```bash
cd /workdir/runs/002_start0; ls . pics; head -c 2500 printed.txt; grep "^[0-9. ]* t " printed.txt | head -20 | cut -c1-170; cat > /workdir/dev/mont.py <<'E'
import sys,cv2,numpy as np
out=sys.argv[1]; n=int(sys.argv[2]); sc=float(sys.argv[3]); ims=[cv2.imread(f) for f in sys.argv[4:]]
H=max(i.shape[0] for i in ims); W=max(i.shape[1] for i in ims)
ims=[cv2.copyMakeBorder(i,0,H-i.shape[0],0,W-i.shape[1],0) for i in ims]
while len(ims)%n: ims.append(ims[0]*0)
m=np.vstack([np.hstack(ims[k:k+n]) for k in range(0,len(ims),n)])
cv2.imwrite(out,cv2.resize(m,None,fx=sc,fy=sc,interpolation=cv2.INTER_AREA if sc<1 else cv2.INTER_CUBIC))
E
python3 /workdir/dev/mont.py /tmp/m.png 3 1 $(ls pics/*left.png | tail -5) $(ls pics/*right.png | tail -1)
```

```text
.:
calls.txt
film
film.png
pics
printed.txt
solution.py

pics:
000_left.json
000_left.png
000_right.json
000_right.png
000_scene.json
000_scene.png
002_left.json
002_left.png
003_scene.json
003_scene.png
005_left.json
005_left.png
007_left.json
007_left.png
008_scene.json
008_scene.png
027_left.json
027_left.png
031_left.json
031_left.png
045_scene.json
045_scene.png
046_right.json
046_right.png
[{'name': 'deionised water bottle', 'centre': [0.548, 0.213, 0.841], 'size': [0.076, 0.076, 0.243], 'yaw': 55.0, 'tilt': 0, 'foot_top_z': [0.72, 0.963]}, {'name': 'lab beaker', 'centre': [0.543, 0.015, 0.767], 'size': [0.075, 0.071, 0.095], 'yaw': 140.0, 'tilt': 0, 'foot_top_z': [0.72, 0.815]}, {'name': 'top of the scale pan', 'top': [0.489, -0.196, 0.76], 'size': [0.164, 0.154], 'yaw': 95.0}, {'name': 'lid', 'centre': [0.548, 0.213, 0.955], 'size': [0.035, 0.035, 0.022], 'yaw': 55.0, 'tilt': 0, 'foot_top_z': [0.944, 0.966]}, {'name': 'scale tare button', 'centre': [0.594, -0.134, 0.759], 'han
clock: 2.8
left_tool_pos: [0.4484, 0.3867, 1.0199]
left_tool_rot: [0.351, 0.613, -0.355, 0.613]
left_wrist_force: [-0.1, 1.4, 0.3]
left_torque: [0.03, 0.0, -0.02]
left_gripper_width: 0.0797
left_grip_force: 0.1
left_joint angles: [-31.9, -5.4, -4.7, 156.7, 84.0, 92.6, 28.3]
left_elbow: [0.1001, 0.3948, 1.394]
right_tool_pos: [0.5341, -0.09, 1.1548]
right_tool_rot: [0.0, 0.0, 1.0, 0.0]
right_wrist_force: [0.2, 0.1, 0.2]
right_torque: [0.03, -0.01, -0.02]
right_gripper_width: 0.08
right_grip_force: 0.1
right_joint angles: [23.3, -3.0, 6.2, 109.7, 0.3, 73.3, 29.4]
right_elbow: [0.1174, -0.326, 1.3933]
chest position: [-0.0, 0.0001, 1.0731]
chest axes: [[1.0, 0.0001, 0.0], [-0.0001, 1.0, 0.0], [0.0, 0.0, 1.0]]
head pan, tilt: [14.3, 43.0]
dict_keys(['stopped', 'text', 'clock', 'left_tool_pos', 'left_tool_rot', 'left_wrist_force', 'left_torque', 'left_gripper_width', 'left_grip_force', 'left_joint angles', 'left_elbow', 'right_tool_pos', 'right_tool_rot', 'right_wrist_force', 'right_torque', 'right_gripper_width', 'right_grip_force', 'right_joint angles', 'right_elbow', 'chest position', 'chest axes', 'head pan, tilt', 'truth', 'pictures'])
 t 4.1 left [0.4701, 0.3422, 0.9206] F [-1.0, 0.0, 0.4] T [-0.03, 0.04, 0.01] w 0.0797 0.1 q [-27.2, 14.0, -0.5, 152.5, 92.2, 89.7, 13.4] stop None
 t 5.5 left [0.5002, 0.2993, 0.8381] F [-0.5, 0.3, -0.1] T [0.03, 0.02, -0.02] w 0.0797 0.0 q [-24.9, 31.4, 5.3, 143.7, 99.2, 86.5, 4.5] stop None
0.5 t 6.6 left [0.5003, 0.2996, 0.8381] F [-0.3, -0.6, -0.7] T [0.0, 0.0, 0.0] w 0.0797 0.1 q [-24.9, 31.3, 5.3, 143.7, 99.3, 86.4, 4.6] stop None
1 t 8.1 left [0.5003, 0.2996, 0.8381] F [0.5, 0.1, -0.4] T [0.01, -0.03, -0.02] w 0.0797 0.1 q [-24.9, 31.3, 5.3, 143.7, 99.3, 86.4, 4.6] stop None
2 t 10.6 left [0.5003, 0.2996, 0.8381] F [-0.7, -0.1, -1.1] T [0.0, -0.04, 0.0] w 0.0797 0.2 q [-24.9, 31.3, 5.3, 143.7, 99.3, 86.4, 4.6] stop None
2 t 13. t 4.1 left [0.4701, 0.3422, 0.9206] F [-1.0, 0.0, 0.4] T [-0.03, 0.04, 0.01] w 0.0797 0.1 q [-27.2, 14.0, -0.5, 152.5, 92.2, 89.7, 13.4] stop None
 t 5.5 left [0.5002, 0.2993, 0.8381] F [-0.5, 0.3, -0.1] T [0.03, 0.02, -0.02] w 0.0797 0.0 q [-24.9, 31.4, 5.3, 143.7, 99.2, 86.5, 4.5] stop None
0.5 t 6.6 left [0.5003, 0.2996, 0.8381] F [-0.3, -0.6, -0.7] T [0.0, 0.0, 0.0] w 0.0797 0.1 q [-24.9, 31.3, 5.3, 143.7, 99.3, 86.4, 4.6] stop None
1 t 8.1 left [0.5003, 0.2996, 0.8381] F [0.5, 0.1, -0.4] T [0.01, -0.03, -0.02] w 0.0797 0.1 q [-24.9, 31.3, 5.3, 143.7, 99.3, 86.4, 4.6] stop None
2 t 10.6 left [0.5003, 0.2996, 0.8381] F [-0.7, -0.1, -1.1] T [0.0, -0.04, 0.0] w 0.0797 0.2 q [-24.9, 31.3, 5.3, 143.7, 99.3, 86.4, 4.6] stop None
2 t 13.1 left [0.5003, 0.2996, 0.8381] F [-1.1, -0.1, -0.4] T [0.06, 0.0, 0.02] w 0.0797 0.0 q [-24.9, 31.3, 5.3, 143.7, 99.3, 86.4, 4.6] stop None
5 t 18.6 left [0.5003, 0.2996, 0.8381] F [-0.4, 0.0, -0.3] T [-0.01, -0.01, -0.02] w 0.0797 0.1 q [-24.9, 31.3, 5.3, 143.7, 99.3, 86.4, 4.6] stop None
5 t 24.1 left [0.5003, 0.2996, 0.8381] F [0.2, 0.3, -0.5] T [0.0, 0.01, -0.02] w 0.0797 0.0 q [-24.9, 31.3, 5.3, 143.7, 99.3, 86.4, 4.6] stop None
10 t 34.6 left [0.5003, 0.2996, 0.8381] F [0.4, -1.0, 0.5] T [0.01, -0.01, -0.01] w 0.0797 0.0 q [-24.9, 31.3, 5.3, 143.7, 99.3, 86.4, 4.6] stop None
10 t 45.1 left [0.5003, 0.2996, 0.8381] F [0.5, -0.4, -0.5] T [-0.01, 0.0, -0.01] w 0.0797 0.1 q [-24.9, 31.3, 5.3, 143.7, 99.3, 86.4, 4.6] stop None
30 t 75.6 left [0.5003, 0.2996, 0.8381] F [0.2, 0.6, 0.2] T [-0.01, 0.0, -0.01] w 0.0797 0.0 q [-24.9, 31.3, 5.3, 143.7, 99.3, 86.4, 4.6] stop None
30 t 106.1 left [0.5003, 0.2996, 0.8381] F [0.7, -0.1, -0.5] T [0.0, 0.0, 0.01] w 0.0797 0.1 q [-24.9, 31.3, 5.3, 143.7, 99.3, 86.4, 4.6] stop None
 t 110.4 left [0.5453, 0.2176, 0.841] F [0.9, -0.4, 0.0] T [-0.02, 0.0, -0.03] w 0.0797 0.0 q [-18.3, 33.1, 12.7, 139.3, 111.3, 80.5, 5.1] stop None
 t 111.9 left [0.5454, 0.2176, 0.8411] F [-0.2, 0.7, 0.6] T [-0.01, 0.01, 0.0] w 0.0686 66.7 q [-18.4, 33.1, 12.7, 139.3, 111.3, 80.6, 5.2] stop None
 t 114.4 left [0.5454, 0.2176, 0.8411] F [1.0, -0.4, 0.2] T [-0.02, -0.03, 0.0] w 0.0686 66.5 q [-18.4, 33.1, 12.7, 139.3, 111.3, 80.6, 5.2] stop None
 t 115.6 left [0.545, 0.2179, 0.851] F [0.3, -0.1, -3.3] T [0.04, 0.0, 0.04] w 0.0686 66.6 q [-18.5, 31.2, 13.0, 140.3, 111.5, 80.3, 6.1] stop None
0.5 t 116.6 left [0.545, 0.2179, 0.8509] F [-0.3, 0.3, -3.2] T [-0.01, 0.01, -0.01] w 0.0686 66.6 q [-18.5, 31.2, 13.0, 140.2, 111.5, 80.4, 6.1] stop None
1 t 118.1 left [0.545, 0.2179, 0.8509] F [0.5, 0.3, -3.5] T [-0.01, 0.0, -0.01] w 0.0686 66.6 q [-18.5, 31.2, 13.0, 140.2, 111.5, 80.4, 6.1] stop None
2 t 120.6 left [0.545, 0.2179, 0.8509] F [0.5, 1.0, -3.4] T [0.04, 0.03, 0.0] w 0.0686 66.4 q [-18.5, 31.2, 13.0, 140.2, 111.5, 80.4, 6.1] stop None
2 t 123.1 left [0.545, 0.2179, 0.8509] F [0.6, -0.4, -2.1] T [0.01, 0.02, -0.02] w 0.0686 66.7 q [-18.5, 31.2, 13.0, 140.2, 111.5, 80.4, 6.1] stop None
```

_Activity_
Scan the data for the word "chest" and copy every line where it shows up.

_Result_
chest position: [-0.0, 0.0001, 1.0731]
chest axes: [[1.0, 0.0001, 0.0], [-0.0001, 1.0, 0.0], [0.0, 0.0, 1.0]]
dict_keys(['stopped', 'text', 'clock', 'left_tool_pos', 'left_tool_rot', 'left_wrist_force', 'left_torque', 'left_gripper_width', 'left_grip_force', 'left_joint angles', 'left_elbow', 'right_tool_pos', 'right_tool_rot', 'right_wrist_force', 'right_torque', 'right_gripper_width', 'right_grip_force', 'right_joint angles', 'right_elbow', 'chest position', 'chest axes', 'head pan, tilt', 'truth', 'pictures'])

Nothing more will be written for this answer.